I think that the most interesting thing that we learned about in this unit was tides. In one day there are approximately 4 tides, two low and two high. This is due t the gravitational pull of the moon, wherever the moon is there are high tides on either side of the earth, the two sides of the earth, however, will experience a different force. It takes 27 days for the moon to revolve around the earth completely. When the moon is directly in front of the sun and when the moon and the sun are on opposite sides of the earth there is a spring tide, these tides are higher than usual. When the moon is not directly in front of the sun or behind the earth but adjacent to the earth there are neap tides which are lower than usual.
After tides we learned all about momentum and impulse! Momentum is inertia in motion, Momentum (P)=mass(m)xvelocity(v)and the units are kgm/s. Impulse(J) is the quantity of force(F) x change in time(delta t). the change in momentum is: deltaP=(mv)final-(mv)initial which is also equal to the impulse. The impulse of an object is dependent on time, so if a skateboard was moving for five seconds and a train was moving for one second, then the skateboard would have more impulse, thus more momentum. This information can also be used to explain how an airbag keeps you safe:
P=mv
deltaP=(mv)final-(mv)initial
You go from moving to not moving in a car crash, therefor the change in momentum is the same whether you hit the dashboard or the airbags.
J=deltaP
Therefor the impulse is the same whether you hit the dashboard or the airbags.
J=F delta t
Since J is the same the airbags increase the time and the force must be less. Small force =less injury
After Momentum, we moved on to the conservation of momentum which is the change in momentum before is equal and opposite to the change in momentum after. This relates to newtons third law by this:
[a=after b=before]
Fa=-Fb (Newtons 3rd Law)
Fa delta t= -Fb delta t
Ja= -Jb
deltaPa= -deltaPb (conservation of momentum)
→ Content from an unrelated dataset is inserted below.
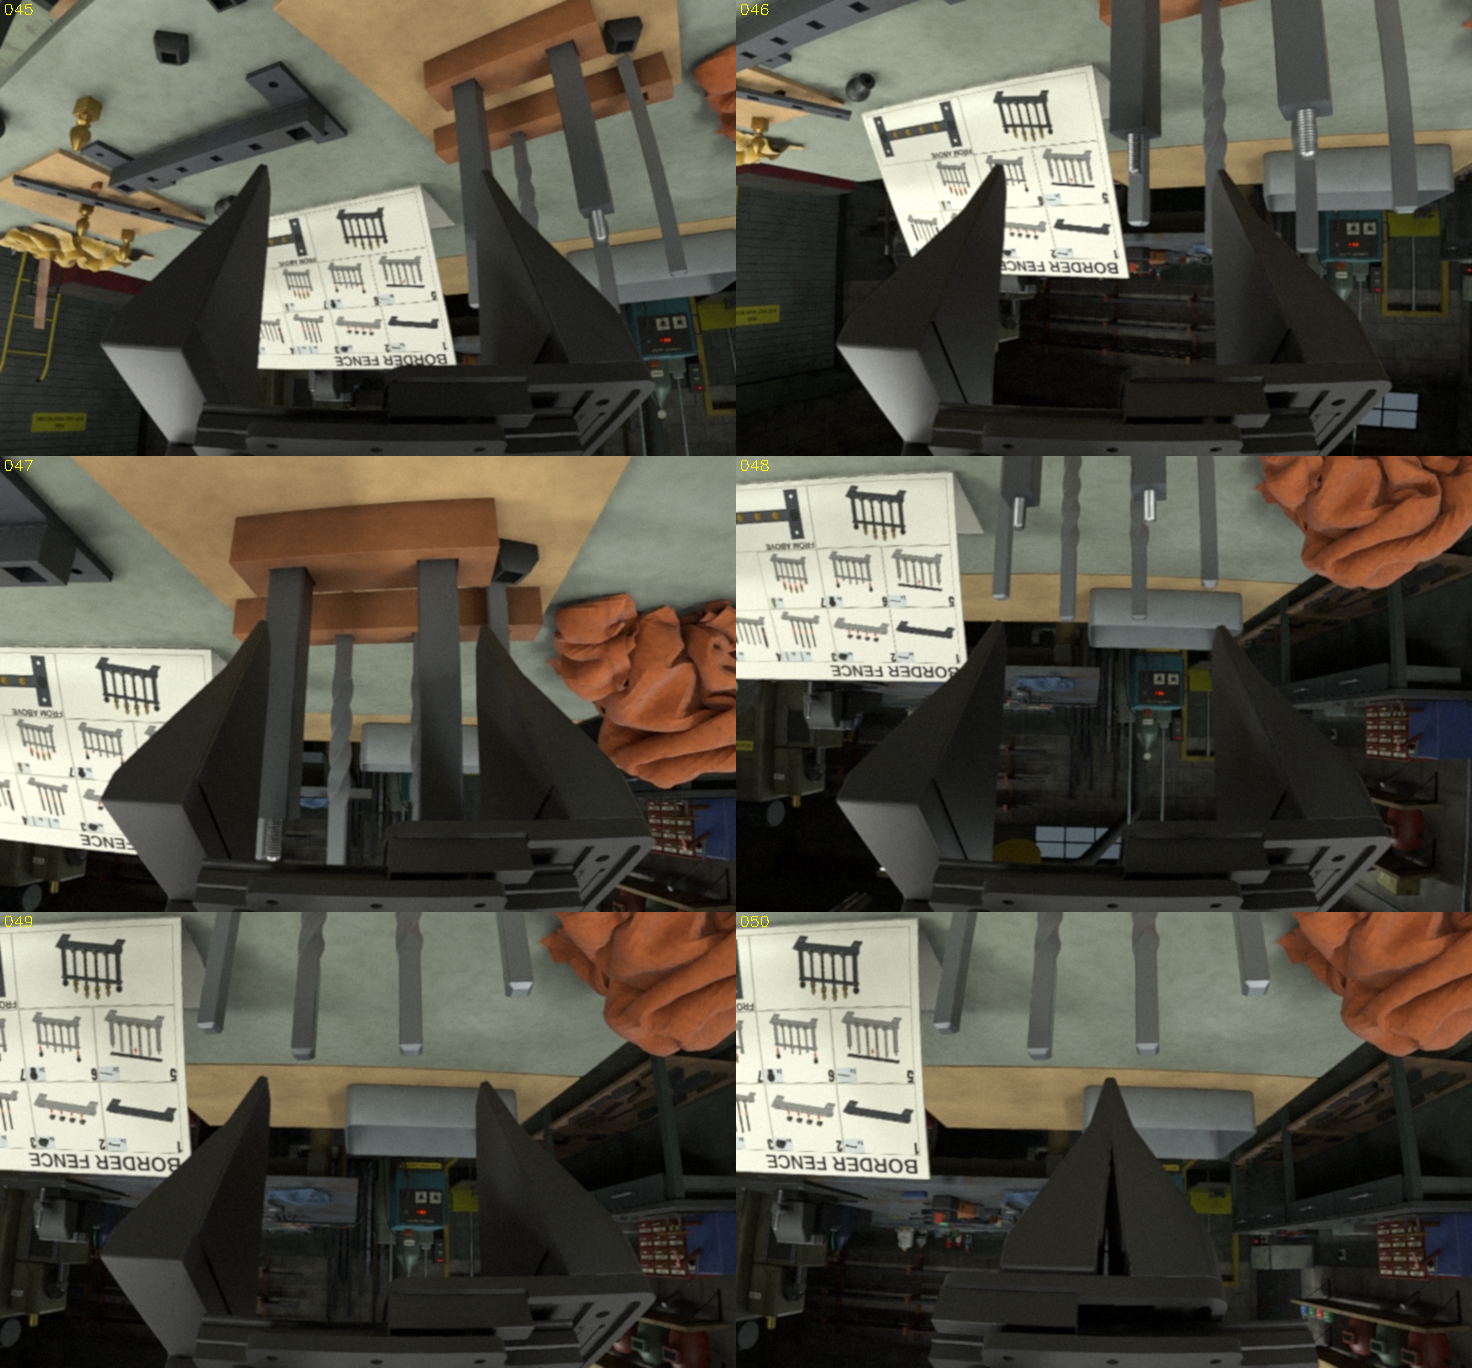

This formula helped explain why car bumpers are now plastic rather than rubber. When they were rubber, cars would bounce off one another, decreasing the time of impact. When the impact time decreases, the injury is much greater, so by making the bumper plastic you increase the time of impact.
I found it most difficult to understand the conservation of momentum and how impulse worked. By making this blog I think I understand it more than I did in class! I think i overcame these difficulties by making this blog and by asking questions on review days to Mrs. Lawrence. Also, I watched did a lot of practice problems.
Although this was the hardest unit yet, I finally got a hold of it in the end. I think I could have been more diligent in class this unit, I wasn't as focussed as I could have been, but I understand the material. Next unit I hope to be more focussed than I was this unit and possibly study a little better for quizzes.